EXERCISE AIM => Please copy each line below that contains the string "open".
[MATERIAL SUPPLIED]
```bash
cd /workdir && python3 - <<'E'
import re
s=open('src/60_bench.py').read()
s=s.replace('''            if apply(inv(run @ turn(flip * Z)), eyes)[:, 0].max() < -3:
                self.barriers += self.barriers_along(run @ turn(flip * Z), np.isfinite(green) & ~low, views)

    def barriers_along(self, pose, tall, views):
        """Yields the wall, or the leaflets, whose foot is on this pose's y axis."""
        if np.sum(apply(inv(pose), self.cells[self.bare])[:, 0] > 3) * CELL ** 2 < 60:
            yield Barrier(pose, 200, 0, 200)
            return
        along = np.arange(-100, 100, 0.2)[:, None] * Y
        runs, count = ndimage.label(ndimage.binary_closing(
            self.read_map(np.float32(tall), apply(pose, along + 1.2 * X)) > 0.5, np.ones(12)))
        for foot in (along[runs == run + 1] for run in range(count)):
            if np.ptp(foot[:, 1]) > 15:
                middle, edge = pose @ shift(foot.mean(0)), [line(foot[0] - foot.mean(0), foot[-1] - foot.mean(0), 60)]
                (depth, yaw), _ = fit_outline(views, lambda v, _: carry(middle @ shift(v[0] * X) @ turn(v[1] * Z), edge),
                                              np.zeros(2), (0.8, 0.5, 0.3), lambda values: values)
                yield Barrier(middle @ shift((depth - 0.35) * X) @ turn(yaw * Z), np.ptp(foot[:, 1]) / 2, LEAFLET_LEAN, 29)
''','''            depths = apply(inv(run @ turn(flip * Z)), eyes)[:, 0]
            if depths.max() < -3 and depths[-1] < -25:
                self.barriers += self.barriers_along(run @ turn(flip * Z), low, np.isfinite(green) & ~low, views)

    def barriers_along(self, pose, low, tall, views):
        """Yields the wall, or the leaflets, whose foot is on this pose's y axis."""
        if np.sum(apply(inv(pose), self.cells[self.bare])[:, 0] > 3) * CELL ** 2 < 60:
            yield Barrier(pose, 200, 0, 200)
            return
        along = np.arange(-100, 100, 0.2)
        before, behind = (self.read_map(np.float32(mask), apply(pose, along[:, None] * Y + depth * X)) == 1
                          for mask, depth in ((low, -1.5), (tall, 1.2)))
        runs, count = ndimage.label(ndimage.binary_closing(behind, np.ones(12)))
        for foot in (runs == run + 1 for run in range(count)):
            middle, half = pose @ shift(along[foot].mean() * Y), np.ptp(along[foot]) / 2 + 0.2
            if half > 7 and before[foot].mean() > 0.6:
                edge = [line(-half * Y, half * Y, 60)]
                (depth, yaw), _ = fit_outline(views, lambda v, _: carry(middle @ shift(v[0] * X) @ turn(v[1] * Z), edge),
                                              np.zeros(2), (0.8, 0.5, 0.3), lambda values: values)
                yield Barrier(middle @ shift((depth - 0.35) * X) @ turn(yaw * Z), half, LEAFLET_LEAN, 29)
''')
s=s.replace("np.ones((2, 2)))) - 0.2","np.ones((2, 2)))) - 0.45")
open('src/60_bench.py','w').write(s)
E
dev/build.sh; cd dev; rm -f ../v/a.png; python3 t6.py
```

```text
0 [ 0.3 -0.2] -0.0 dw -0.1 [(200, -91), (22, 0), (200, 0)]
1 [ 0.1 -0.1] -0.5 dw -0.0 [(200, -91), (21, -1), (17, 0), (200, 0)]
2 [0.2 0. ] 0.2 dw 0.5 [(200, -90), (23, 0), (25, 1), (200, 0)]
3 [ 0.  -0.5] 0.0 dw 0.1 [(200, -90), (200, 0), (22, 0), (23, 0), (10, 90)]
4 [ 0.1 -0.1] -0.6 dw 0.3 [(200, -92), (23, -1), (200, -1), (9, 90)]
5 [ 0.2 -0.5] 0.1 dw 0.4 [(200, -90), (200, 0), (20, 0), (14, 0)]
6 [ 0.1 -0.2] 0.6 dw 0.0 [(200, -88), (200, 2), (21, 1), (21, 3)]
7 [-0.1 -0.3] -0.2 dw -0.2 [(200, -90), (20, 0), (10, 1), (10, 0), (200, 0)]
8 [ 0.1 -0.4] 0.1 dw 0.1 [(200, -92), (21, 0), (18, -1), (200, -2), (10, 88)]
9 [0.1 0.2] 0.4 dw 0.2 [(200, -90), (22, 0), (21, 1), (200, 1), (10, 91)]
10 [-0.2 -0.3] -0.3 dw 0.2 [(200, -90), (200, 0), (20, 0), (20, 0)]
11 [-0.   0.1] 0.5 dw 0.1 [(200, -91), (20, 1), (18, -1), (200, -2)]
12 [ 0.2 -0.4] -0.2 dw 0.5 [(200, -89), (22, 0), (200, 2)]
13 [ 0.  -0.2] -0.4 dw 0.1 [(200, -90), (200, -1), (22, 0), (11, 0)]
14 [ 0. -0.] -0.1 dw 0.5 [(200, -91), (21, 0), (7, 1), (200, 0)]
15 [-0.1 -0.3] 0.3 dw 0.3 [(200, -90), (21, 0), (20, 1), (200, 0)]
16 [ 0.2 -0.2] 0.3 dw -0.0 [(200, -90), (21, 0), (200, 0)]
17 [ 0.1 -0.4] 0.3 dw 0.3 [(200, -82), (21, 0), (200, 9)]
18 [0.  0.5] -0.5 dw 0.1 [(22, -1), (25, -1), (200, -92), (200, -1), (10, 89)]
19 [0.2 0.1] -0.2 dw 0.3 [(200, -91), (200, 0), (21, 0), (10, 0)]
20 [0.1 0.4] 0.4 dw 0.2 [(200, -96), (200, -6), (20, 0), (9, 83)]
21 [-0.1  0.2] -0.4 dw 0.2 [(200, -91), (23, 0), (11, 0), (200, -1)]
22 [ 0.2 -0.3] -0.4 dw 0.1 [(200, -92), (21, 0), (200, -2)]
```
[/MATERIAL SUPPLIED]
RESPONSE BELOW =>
s=open('src/60_bench.py').read()
open('src/60_bench.py','w').write(s)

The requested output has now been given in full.